8/10
Spicy pre-code Cinderella tale
5 February 2022
And what better time for Cinderella tales than the Great Depression, when shopgirls, secretaries and waitresses (like Mia Farrow in Purple Rose of Cairo) could dream about Prince Charming, or in a pinch a mere millionaire, recognizing their inner goodness, virtue and purity, giving them that ring and whisking them away to live happily ever after.

Such tales became a bit stale and predictable but never fear, this is way before the Production Code took hold and there are several twists and turns before the inevitable.
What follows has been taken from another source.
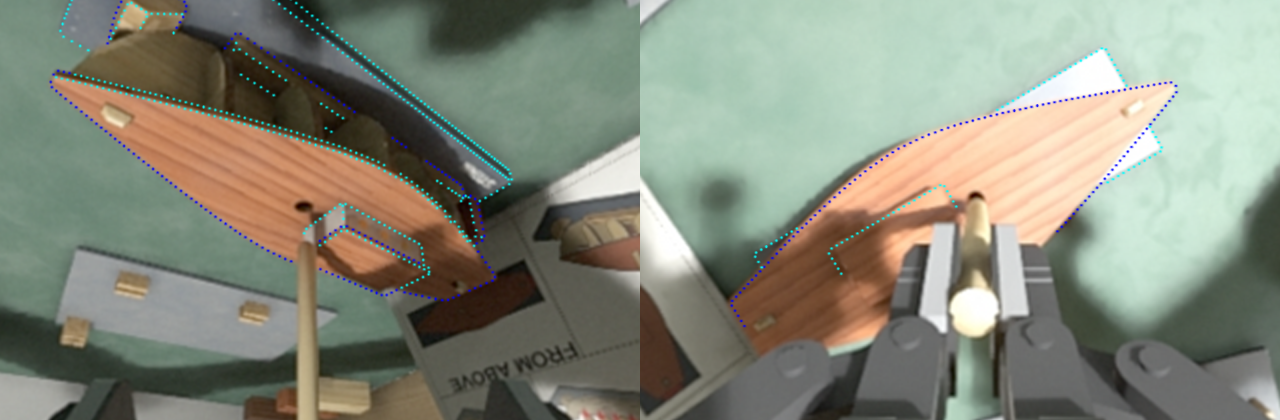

Leading man Lowell Sherman, who died unexpectedly in 1934 at age 48, was a suave William Powell type onscreen as well as a successful director. Early Irene Dunne, as virtuous stenographer with requisite untamed younger sister, was perfect for conveying the kind of prissiness required for the role. There are two other gold-digging floozies to contrast with Irene's idealism, one of whom appears briefly in a see-through nightgown towards the end. This really was pre-code. Even Sherman's Jeeves-like butler is a bit of a cad in one scene.

Most of the complications arise from two of Sherman's old flames pursuing him while he pursues Dunne. One of them kind of fades out like the screenwriter forgot about her, or maybe some bits ended up on the cutting room floor. The other is a nasty, if somewhat cartoonish, femme fatale who stirs up some surprisingly serious trouble.

Much snappy dialogue and a good example of the fast-paced adult films that would become unmakeable in Hollywood a few years later.